18 de setembro de 2025

Carta 101 – Apressa-te a viver, caro Lucílio, imagina que cada dia é uma vida completa.

Por lucianakeiko@gmail.com

Cada dia, cada hora nos mostra até que ponto nós não somos nada e descobre sempre novos argumentos para chamar a atenção de quem se esquece da fragilidade humana, e faz planos para a eternidade, vendo-se de chofre coagido a pensar na morte. Já estás tu a perguntar-me onde é que eu pretendo chegar com este proémio!

Tu conhecias Cornélio Senecião, um cavaleiro romano brilhante e obsequioso que se fizera a si mesmo partindo quase do nada a ponto de ser previsível a prossecução de uma carreira auspiciosa, pois a dignidade social é mais fácil de continuar a aumentar que de iniciar a ascenção.

A riqueza igualmente tarda sobretudo a chegar às pessoas de nível modesto, mas desde que ultrapasse um pouco esse nível nunca mais pára. Senecião já estava à beira de se alçar a uma grande fortuna, meta a que o conduziam duas qualidades extremamente eficazes: habilidade para obter riqueza, talento para a conservar.

Qualquer uma delas, aliás, bastaria para fazer dele um homem rico. Pois este homem de extrema parcimônia, tão escrupuloso na administração dos bens como nos cuidados com a saúde, depois de me ter visitado pela manhã conforme era costume, depois de ter passado o dia inteiro até à noite à cabeceira de um amigo doente e sem esperança de recuperação, depois de ter jantado com boa disposição – foi atacado por um tipo de doença galopante, uma angina, e só com grande dificuldade conseguiu respirar até ao dia seguinte, com a garganta apanhada.

No espaço de pouquíssimas horas, depois de ter desempenhado todos os deveres de um homem de perfeita saúde, caiu morto! Um homem que possuía bens de fortuna em terra e no mar, que enveredou pela administração pública para não deixar por experimentar alguma forma de obter proveitos, foi arrebatado desta vida no próprio momento em que tudo lhe corria bem e os bens pecuniários se acumulavam sobre ele.

“Enxerta agora, Melibeu, as pereiras, dispõe em fila as vides !” ‘ Vergílio, Buc., I, 73.

Como é estúpido fazer planos para uma longa vida quando não se é sequer senhor do dia seguinte! Como são insensatos todos quantos formulam esperanças a longo prazo: hei-de comprar, hei-de construir, hei-de emprestar dinheiro e cobrá-lo com juros, hei-de fazer carreira na política – e logo me guardarei para a vida privada quando estiver velho, mas bem provido de meios! …

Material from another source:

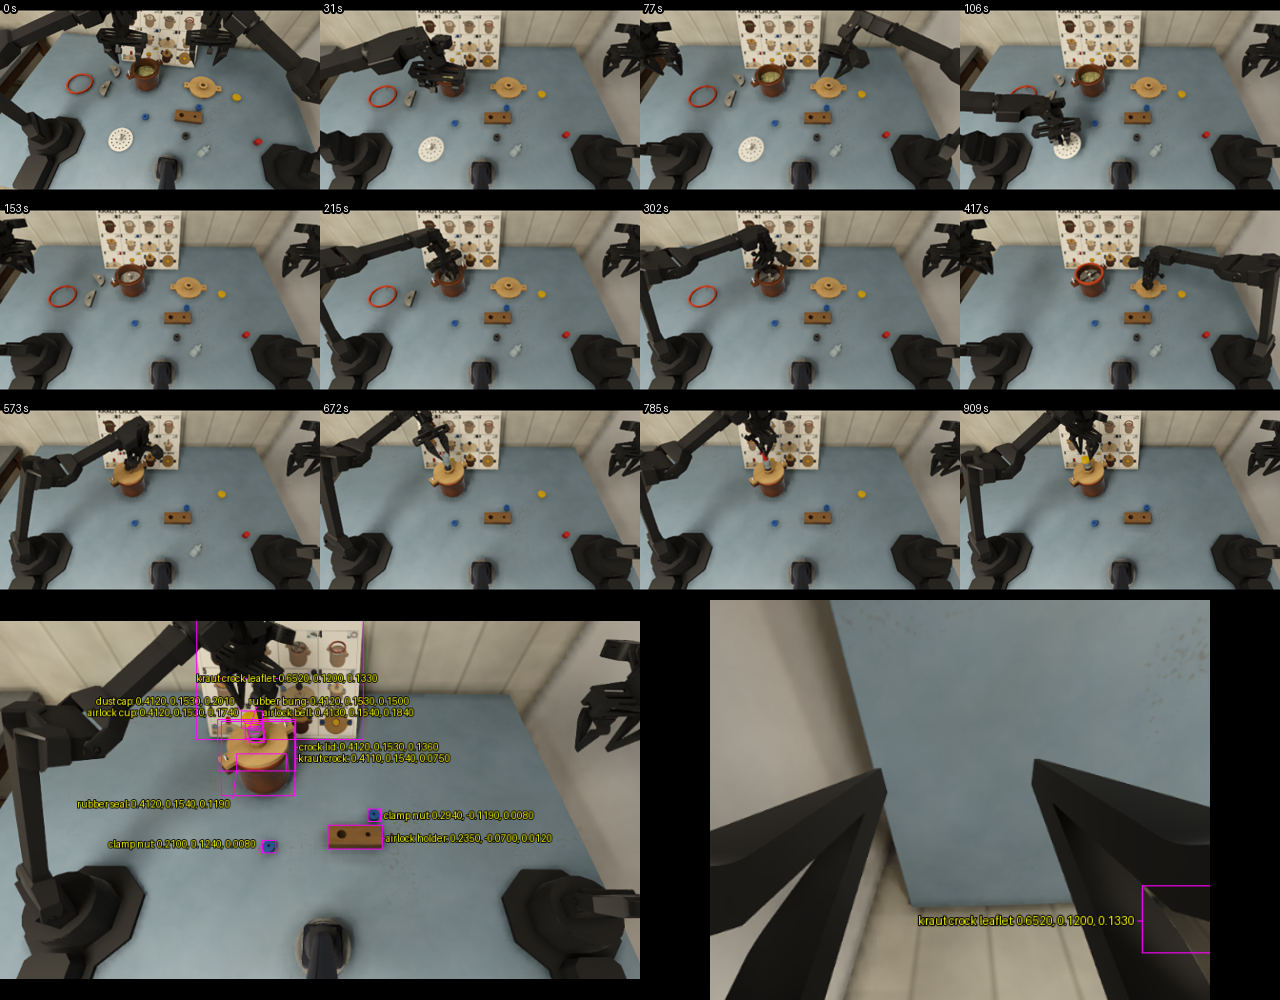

Podes crer no que te digo: mesmo os favorecidos da fortuna carecem de segurança. Ninguém deve fazer projetos para o futuro, pois mesmo o que nós seguramos nos escapa das mãos, mesmo a hora que vivemos qualquer acaso a interrompe.

O tempo escoa-se segundo uma lei racional, mas obscura para nós; que me adianta saber que tudo se processa segundo a lei da natureza se para mim reina a incerteza? Nós planeamos regressar à pátria após longas viagens marítimas, ao fim de termos percorrido as costas de terras estrangeiras; planeamos receber sobre o tarde os salários do serviço militar; a obtenção de cargos ou de proveitos através da prestação de serviços – e com tudo isto temos a morte ao nosso lado.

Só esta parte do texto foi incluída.